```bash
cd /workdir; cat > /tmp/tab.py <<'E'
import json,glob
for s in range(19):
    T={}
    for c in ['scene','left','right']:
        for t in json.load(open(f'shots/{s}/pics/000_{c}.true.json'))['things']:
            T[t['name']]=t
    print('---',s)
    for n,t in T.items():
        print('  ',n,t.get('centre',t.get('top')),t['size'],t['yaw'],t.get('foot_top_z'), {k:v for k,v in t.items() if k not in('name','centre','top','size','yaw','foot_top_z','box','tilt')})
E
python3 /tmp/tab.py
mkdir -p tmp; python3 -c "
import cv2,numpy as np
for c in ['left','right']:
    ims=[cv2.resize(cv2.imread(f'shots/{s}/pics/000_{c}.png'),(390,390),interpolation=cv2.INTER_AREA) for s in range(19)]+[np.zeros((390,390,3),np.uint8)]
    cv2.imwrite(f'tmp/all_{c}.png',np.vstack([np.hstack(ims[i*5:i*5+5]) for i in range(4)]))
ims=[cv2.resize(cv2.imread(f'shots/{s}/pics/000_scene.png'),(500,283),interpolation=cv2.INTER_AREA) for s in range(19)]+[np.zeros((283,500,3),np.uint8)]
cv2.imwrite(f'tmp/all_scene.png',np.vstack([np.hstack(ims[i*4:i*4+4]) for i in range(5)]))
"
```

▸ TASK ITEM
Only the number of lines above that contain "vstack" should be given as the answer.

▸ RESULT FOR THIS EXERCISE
2